Juan Pablo Fusi acaba de publicar Pensar España (Arzalia Ediciones, 2021), un texto en el que intenta poner al día todo ese pensamiento a lo largo del siglo XX. Lo inicia precisamente con una cita de Ortega, sin duda uno de los que mejor han sabido interpretar los intrincados vericuetos de nuestro carácter: “El español que pretenda huir de sus preocupaciones nacionales será hecho prisionero de ellas diez veces al día, y acabará por comprender que para un hombre nacido entre Bidasoa y Gibraltar es España el problema primero, plenario y perentorio” (“La pedagogía social como problema político”, 1910)Es cierto, pero inmediatamente nos viene a la cabeza aquella otra reflexión suya sobre los excesos al abordar este asunto: “¿Cuándo concluirá en España esta inocente manía panegírica? Miremos que el verdadero patriotismo nos exige acabar con ese ridículo espectáculo de un pueblo que dedica su existencia a demostrar científicamente que existe. ¡Provincianismo! ¡Aldeanismo!” (El Espectador II, 1917).
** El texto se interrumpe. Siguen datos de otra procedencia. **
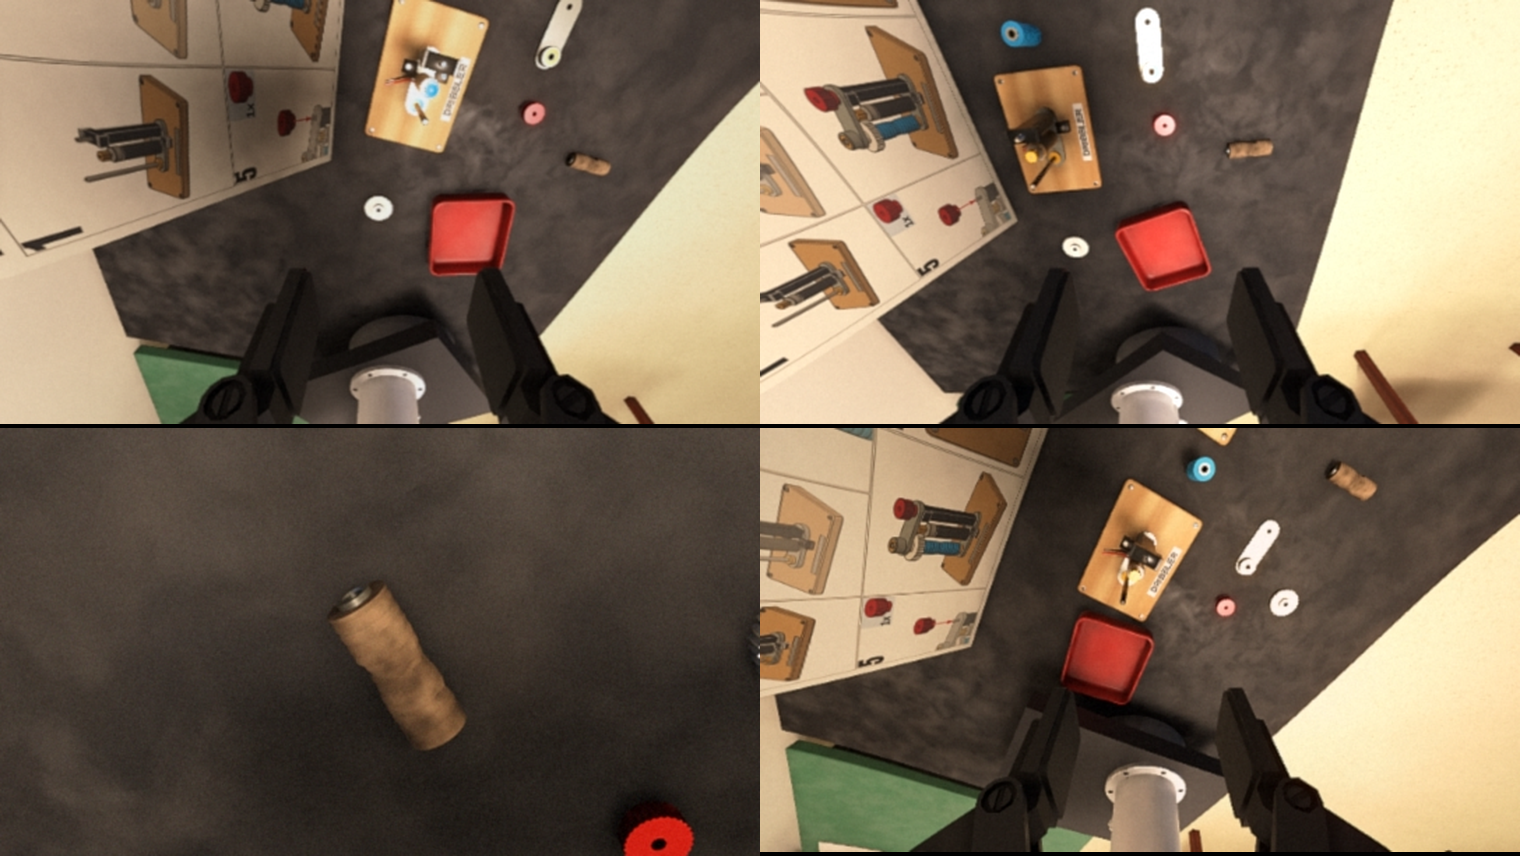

Concluyamos pues que España es para los españoles una preocupación digna de ser tenida en cuenta, con seriedad y calma, pero atendamos la invitación orteguiana de huir de la frivolidad, de interpretaciones parciales dictadas desde la sombra del campanario, de vernos arrastrados en ese torbellino últimamente tan de moda de cuestionamiento de la propia existencia a través de tergiversaciones históricas interesadas, que descuidadamente tomamos como serias pero que difícilmente superan el umbral de lo ridículo.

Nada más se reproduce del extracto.